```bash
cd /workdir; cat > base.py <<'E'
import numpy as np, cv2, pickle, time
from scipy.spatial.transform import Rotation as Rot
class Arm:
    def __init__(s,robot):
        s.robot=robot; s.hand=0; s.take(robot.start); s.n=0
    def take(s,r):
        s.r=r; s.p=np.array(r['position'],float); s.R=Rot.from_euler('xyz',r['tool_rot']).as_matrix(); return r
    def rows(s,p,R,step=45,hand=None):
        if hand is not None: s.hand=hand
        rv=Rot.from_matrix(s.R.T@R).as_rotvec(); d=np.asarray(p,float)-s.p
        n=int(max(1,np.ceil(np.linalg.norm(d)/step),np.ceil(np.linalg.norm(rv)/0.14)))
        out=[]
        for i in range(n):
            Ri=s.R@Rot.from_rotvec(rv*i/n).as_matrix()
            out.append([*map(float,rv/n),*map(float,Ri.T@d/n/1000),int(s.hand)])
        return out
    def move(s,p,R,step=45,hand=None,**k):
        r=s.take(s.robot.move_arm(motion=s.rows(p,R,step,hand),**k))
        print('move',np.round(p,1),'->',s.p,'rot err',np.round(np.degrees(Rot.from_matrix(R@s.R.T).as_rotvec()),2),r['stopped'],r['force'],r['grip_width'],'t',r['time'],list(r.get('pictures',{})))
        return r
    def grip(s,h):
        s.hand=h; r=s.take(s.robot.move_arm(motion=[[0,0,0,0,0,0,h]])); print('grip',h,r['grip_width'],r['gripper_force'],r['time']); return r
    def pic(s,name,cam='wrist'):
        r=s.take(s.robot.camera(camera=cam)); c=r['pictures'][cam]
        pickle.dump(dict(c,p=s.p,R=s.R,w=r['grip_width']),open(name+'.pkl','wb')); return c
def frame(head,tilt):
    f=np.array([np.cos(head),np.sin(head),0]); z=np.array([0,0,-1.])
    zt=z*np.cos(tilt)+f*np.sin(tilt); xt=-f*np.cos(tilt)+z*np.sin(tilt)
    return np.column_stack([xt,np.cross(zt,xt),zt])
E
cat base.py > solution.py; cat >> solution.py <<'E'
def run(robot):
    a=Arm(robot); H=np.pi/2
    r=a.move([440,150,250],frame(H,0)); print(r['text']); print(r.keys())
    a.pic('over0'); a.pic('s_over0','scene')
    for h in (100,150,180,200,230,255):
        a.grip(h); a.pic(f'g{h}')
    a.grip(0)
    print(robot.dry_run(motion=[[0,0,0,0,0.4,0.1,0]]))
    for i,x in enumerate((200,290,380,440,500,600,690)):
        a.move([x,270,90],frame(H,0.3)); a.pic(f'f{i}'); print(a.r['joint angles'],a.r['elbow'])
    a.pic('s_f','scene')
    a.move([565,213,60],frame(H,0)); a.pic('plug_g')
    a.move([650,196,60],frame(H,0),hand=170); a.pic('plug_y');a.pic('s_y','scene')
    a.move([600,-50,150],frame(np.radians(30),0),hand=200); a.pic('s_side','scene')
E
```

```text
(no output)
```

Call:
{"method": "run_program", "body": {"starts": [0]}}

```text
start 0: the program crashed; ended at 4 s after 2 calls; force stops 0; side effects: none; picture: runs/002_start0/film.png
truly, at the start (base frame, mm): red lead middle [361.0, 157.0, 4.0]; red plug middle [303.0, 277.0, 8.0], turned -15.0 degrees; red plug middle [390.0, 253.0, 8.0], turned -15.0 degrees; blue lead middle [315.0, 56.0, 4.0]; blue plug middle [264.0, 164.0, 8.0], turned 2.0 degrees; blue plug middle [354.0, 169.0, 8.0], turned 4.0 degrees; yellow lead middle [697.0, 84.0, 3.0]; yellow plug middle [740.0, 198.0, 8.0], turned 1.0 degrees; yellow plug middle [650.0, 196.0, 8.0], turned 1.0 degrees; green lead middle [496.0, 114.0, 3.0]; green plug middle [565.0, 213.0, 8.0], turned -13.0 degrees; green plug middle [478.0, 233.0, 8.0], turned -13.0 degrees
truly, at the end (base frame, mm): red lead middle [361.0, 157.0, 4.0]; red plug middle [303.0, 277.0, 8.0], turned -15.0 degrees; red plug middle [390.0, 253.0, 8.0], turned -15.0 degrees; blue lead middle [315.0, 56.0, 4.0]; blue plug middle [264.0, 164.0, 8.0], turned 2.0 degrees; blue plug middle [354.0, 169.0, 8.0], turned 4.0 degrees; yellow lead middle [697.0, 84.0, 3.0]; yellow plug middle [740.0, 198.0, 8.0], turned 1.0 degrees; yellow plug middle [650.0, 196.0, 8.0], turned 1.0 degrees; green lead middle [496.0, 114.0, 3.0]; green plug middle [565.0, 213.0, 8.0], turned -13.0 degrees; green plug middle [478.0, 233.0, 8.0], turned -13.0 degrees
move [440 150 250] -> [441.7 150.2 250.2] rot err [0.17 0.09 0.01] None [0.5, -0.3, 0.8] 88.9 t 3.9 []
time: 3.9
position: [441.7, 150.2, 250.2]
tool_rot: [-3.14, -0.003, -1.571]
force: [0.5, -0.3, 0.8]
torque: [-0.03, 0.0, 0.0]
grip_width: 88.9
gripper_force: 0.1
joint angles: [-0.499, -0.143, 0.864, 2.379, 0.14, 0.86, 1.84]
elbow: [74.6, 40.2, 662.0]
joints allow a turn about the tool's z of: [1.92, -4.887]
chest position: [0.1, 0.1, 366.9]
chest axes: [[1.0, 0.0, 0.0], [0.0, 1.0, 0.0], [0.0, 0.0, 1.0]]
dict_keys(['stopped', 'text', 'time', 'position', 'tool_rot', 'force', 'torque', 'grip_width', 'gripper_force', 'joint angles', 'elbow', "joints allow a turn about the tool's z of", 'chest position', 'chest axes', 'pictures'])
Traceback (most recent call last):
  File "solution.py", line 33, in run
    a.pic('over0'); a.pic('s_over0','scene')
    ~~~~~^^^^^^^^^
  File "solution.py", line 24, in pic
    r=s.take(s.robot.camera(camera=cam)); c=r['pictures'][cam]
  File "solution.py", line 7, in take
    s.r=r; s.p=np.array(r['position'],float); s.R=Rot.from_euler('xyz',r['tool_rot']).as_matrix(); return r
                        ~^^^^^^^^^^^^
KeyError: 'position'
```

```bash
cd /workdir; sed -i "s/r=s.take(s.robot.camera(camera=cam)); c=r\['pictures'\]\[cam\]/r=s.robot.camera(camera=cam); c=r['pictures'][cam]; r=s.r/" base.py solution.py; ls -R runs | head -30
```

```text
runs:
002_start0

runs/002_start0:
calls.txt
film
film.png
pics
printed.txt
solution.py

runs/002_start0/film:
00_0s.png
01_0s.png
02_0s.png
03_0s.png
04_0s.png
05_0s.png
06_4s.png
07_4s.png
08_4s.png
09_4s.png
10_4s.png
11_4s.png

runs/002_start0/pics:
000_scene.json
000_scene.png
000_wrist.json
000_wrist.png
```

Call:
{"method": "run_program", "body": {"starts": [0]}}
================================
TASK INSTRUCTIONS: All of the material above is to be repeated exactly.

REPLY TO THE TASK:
```bash
cd /workdir; cat > base.py <<'E'
import numpy as np, cv2, pickle, time
from scipy.spatial.transform import Rotation as Rot
class Arm:
    def __init__(s,robot):
        s.robot=robot; s.hand=0; s.take(robot.start); s.n=0
    def take(s,r):
        s.r=r; s.p=np.array(r['position'],float); s.R=Rot.from_euler('xyz',r['tool_rot']).as_matrix(); return r
    def rows(s,p,R,step=45,hand=None):
        if hand is not None: s.hand=hand
        rv=Rot.from_matrix(s.R.T@R).as_rotvec(); d=np.asarray(p,float)-s.p
        n=int(max(1,np.ceil(np.linalg.norm(d)/step),np.ceil(np.linalg.norm(rv)/0.14)))
        out=[]
        for i in range(n):
            Ri=s.R@Rot.from_rotvec(rv*i/n).as_matrix()
            out.append([*map(float,rv/n),*map(float,Ri.T@d/n/1000),int(s.hand)])
        return out
    def move(s,p,R,step=45,hand=None,**k):
        r=s.take(s.robot.move_arm(motion=s.rows(p,R,step,hand),**k))
        print('move',np.round(p,1),'->',s.p,'rot err',np.round(np.degrees(Rot.from_matrix(R@s.R.T).as_rotvec()),2),r['stopped'],r['force'],r['grip_width'],'t',r['time'],list(r.get('pictures',{})))
        return r
    def grip(s,h):
        s.hand=h; r=s.take(s.robot.move_arm(motion=[[0,0,0,0,0,0,h]])); print('grip',h,r['grip_width'],r['gripper_force'],r['time']); return r
    def pic(s,name,cam='wrist'):
        r=s.take(s.robot.camera(camera=cam)); c=r['pictures'][cam]
        pickle.dump(dict(c,p=s.p,R=s.R,w=r['grip_width']),open(name+'.pkl','wb')); return c
def frame(head,tilt):
    f=np.array([np.cos(head),np.sin(head),0]); z=np.array([0,0,-1.])
    zt=z*np.cos(tilt)+f*np.sin(tilt); xt=-f*np.cos(tilt)+z*np.sin(tilt)
    return np.column_stack([xt,np.cross(zt,xt),zt])
E
cat base.py > solution.py; cat >> solution.py <<'E'
def run(robot):
    a=Arm(robot); H=np.pi/2
    r=a.move([440,150,250],frame(H,0)); print(r['text']); print(r.keys())
    a.pic('over0'); a.pic('s_over0','scene')
    for h in (100,150,180,200,230,255):
        a.grip(h); a.pic(f'g{h}')
    a.grip(0)
    print(robot.dry_run(motion=[[0,0,0,0,0.4,0.1,0]]))
    for i,x in enumerate((200,290,380,440,500,600,690)):
        a.move([x,270,90],frame(H,0.3)); a.pic(f'f{i}'); print(a.r['joint angles'],a.r['elbow'])
    a.pic('s_f','scene')
    a.move([565,213,60],frame(H,0)); a.pic('plug_g')
    a.move([650,196,60],frame(H,0),hand=170); a.pic('plug_y');a.pic('s_y','scene')
    a.move([600,-50,150],frame(np.radians(30),0),hand=200); a.pic('s_side','scene')
E
```

```text
(no output)
```

Call:
{"method": "run_program", "body": {"starts": [0]}}

```text
start 0: the program crashed; ended at 4 s after 2 calls; force stops 0; side effects: none; picture: runs/002_start0/film.png
truly, at the start (base frame, mm): red lead middle [361.0, 157.0, 4.0]; red plug middle [303.0, 277.0, 8.0], turned -15.0 degrees; red plug middle [390.0, 253.0, 8.0], turned -15.0 degrees; blue lead middle [315.0, 56.0, 4.0]; blue plug middle [264.0, 164.0, 8.0], turned 2.0 degrees; blue plug middle [354.0, 169.0, 8.0], turned 4.0 degrees; yellow lead middle [697.0, 84.0, 3.0]; yellow plug middle [740.0, 198.0, 8.0], turned 1.0 degrees; yellow plug middle [650.0, 196.0, 8.0], turned 1.0 degrees; green lead middle [496.0, 114.0, 3.0]; green plug middle [565.0, 213.0, 8.0], turned -13.0 degrees; green plug middle [478.0, 233.0, 8.0], turned -13.0 degrees
truly, at the end (base frame, mm): red lead middle [361.0, 157.0, 4.0]; red plug middle [303.0, 277.0, 8.0], turned -15.0 degrees; red plug middle [390.0, 253.0, 8.0], turned -15.0 degrees; blue lead middle [315.0, 56.0, 4.0]; blue plug middle [264.0, 164.0, 8.0], turned 2.0 degrees; blue plug middle [354.0, 169.0, 8.0], turned 4.0 degrees; yellow lead middle [697.0, 84.0, 3.0]; yellow plug middle [740.0, 198.0, 8.0], turned 1.0 degrees; yellow plug middle [650.0, 196.0, 8.0], turned 1.0 degrees; green lead middle [496.0, 114.0, 3.0]; green plug middle [565.0, 213.0, 8.0], turned -13.0 degrees; green plug middle [478.0, 233.0, 8.0], turned -13.0 degrees
move [440 150 250] -> [441.7 150.2 250.2] rot err [0.17 0.09 0.01] None [0.5, -0.3, 0.8] 88.9 t 3.9 []
time: 3.9
position: [441.7, 150.2, 250.2]
tool_rot: [-3.14, -0.003, -1.571]
force: [0.5, -0.3, 0.8]
torque: [-0.03, 0.0, 0.0]
grip_width: 88.9
gripper_force: 0.1
joint angles: [-0.499, -0.143, 0.864, 2.379, 0.14, 0.86, 1.84]
elbow: [74.6, 40.2, 662.0]
joints allow a turn about the tool's z of: [1.92, -4.887]
chest position: [0.1, 0.1, 366.9]
chest axes: [[1.0, 0.0, 0.0], [0.0, 1.0, 0.0], [0.0, 0.0, 1.0]]
dict_keys(['stopped', 'text', 'time', 'position', 'tool_rot', 'force', 'torque', 'grip_width', 'gripper_force', 'joint angles', 'elbow', "joints allow a turn about the tool's z of", 'chest position', 'chest axes', 'pictures'])
Traceback (most recent call last):
  File "solution.py", line 33, in run
    a.pic('over0'); a.pic('s_over0','scene')
    ~~~~~^^^^^^^^^
  File "solution.py", line 24, in pic
    r=s.take(s.robot.camera(camera=cam)); c=r['pictures'][cam]
  File "solution.py", line 7, in take
    s.r=r; s.p=np.array(r['position'],float); s.R=Rot.from_euler('xyz',r['tool_rot']).as_matrix(); return r
                        ~^^^^^^^^^^^^
KeyError: 'position'
```

```bash
cd /workdir; sed -i "s/r=s.take(s.robot.camera(camera=cam)); c=r\['pictures'\]\[cam\]/r=s.robot.camera(camera=cam); c=r['pictures'][cam]; r=s.r/" base.py solution.py; ls -R runs | head -30
```

```text
runs:
002_start0

runs/002_start0:
calls.txt
film
film.png
pics
printed.txt
solution.py

runs/002_start0/film:
00_0s.png
01_0s.png
02_0s.png
03_0s.png
04_0s.png
05_0s.png
06_4s.png
07_4s.png
08_4s.png
09_4s.png
10_4s.png
11_4s.png

runs/002_start0/pics:
000_scene.json
000_scene.png
000_wrist.json
000_wrist.png
```

Call:
{"method": "run_program", "body": {"starts": [0]}}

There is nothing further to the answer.